Mai come in questo periodo abbiamo assistito al diffondersi in tutto il nostro Paese di iniziative nate dal popolo e rimbalzate in maniera quasi ossessiva sui social, volte a esorcizzare, attraverso riti collettivi, lo spaesamento portato dal coronavirus. Ci siamo riscoperti tutti bisognosi di unirci nel cantare, nel condividere gesti di generosità, nell’accendere lumi e nel desiderio di farci vedere agli occhi del mondo così che anche i satelliti possano amplificare il nostro bisogno più profondo: quello di rialzarci e di vedere «una luce», tutti speranzosi e più o meno con sapevoli che la Gloria brilli sopra di noi (Is 60,1). Ma da quale luce, oltre le tante accese dall’umanità, traiamo veramente una fonte di gioia, di speranza e di salvezza? Serve ancora «accendere un cero» ai nostri giorni? Pare proprio di sì. Sembra evidente che la luce sia l’antidoto per eccellenza, resistente imperterrito agli effetti del virus dello spaesamento e della segregazione, fin dalle nostre origini, cioè fin da quando «la luce fu e rifulse su coloro che abitavano in terra tenebrosa» (Is 9,1).

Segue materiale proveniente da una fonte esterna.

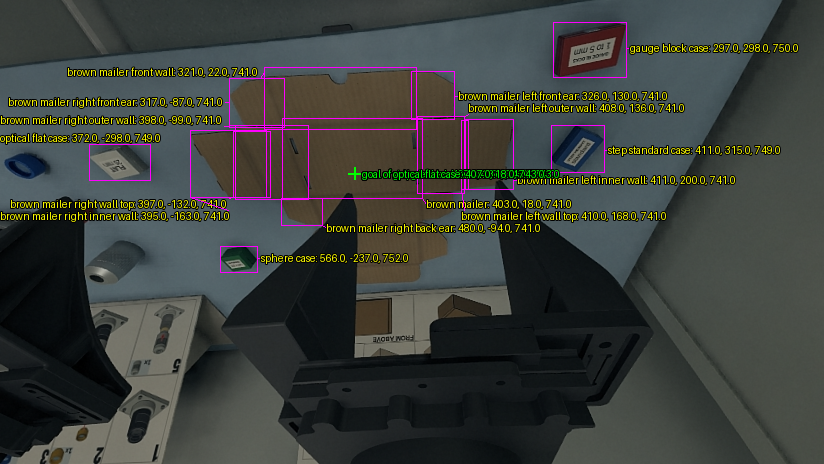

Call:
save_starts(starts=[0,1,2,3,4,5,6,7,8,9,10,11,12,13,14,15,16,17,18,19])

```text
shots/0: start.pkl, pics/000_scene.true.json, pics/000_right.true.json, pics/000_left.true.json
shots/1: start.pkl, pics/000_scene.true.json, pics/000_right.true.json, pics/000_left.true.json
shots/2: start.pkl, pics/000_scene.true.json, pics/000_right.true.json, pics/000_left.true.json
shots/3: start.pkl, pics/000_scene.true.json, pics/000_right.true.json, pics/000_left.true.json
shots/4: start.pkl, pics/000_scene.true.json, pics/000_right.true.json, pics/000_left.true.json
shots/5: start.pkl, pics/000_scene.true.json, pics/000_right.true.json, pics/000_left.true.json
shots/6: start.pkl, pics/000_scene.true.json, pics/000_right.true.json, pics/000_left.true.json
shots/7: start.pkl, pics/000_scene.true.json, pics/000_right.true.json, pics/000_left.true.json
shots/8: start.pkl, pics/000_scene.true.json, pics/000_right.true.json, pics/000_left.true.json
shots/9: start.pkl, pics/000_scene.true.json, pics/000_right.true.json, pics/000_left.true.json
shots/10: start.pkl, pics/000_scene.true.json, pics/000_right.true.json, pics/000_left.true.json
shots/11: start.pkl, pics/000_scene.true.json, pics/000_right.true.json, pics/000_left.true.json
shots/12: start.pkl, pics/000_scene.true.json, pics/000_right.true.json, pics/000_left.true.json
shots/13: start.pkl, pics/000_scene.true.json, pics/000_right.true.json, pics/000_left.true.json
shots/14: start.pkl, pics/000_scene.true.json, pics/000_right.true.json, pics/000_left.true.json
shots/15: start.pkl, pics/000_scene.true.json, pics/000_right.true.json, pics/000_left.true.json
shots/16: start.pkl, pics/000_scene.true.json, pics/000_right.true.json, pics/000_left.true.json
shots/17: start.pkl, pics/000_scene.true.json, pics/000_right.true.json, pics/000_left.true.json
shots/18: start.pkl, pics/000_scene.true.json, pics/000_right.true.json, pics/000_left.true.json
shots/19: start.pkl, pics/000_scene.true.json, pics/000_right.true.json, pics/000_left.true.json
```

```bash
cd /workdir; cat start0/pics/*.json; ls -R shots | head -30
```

Entrando nelle nostre chiese la presenza delle candele accese colma l’assenza comunitaria e prolunga la preghiera di offerta e di intercessione verso Colui che è venuto per illuminare la nostra vita. La liturgia quaresimale ci ha insegnato che nel deserto siamo guidati dalla luce della Parola; nella guarigione del cieco nato ritroviamo l’afflato che nasce dal cuore dell’uomo: dalla cecità del cuore possiamo guarire! Anche la samaritana, che nello sconosciuto incontrato al pozzo vede un profeta, ci addita una luce nuova per la vita.
Ma è nella Liturgia della Veglia Pasquale che troviamo il codice per decifrare il «messaggio dei messaggi»: nel braciere dell’umanità che arde in questi giorni nella Chiesa, tutti attendiamo la fonte inesauribile della Luce che ha trionfato sulle tenebre e che non conosce tramonto. Nel deserto dei nostri giorni attendiamo, come il vecchio Simeone, la luce delle genti alla quale accendere la fiaccola della nostra salvezza.
Quest’anno abbiamo visto l’accensione del Cero pasquale attraverso i nostri schermi domestici: il Cero ha bucato e spaccato – come si suol dire nel linguaggio televisivo – la cortina che momentaneamente ci impedisce di celebrare insieme la Pasqua nelle nostre comunità. Nel preconio pasquale – l’annuncio della Pasqua cantato dopo la processione di ingresso in chiesa con le candele accese - ci viene spiegata la valenza di questa Luce.
Ascoltiamo infatti: «gioisca la terra inondata da così grande splendore: la luce del Re eterno ha vinto le tenebre del mondo!». Nel Cero, frutto del lavoro delle api che lo adornano, il sacerdote incide una Croce: sopra di essa traccia la lettera «alpha» e sotto la lettera «omega» e tra i bracci traccia le quattro cifre che indicano l’anno corrente. Ai quattro lati e nel centro della Croce sono inseriti cinque grani di incenso che rappresentano le cinque piaghe della Passione di Gesù.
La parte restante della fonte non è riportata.